Moreover, the international investigation into Hariri’s death has been viewed in Lebanon through the lens of its political divisions. The U.S. and other Western countries used the huge protest crowds that gathered in Beirut following Hariri’s death to pressure Syria to withdraw from Lebanon in 2005 and to pressure Hizballah to disarm. Those same countries also got the U.N. Security Council to commence the Hariri investigation. Almost immediately, the investigation went straight after Syria and its allies in Lebanon, resulting in the arrests of four top Lebanese generals who were held for four years without charge and later released when the testimony that had implicated them turned out to be suspect. Since then, rumors have grown that the investigation has switched course and is now focusing on Hizballah. After five years and hundreds of millions of dollars in expenses incurred in Lebanon alone, the investigation (now a tribunal located in the Hague) is finally expected to issue indictments, perhaps in the next month.

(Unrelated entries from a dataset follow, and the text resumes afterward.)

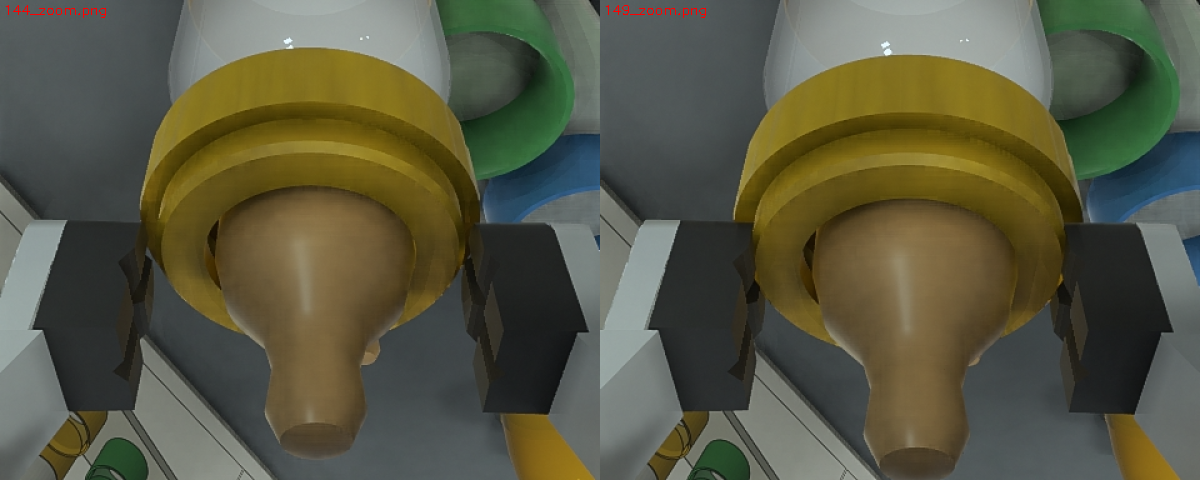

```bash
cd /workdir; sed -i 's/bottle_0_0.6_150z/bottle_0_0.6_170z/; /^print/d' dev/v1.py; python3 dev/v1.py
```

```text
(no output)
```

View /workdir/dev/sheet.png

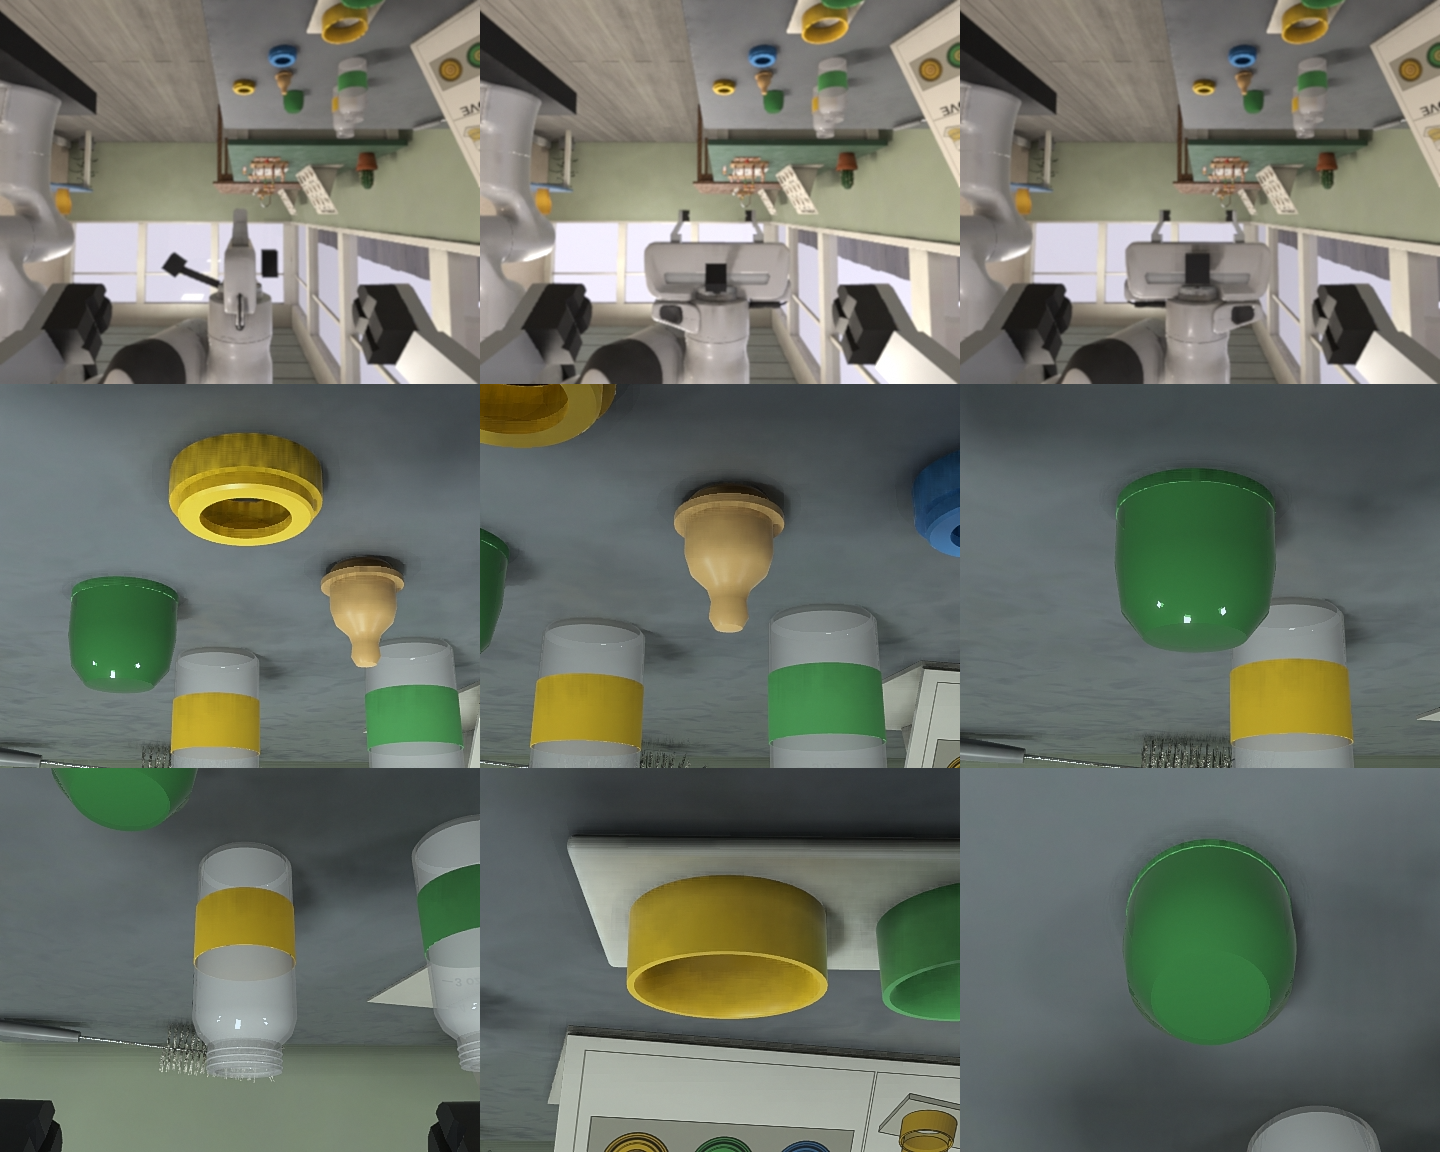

The prospect of the tribunal’s findings being issued has no doubt put Hizballah is an uncomfortable position, and Nasrallah’s reputation in the Arab world could lose some of its shine if the findings tell a story that casts Hizballah as the villains. But for now, the Hizballah leader has gotten out in front with a pre-emptive political cover story for why Hizballah will not cooperate if the tribunal fingers its members. After all, asked Nasrallah, why has the tribunal never investigated the possibility that Israel was involved in the killing?

Nasrallah may not have been a very convincing Perry Mason, but he doesn’t need to be. Regardless of the tribunal’s findings, Hizballah’s military dominance within Lebanon, its legions of supporters willing to sacrifice even their lives for “the resistance,” and its virtual veto power over the Lebanese government means the Nasrallah show will almost certainly be playing in Lebanese theaters for some time to come.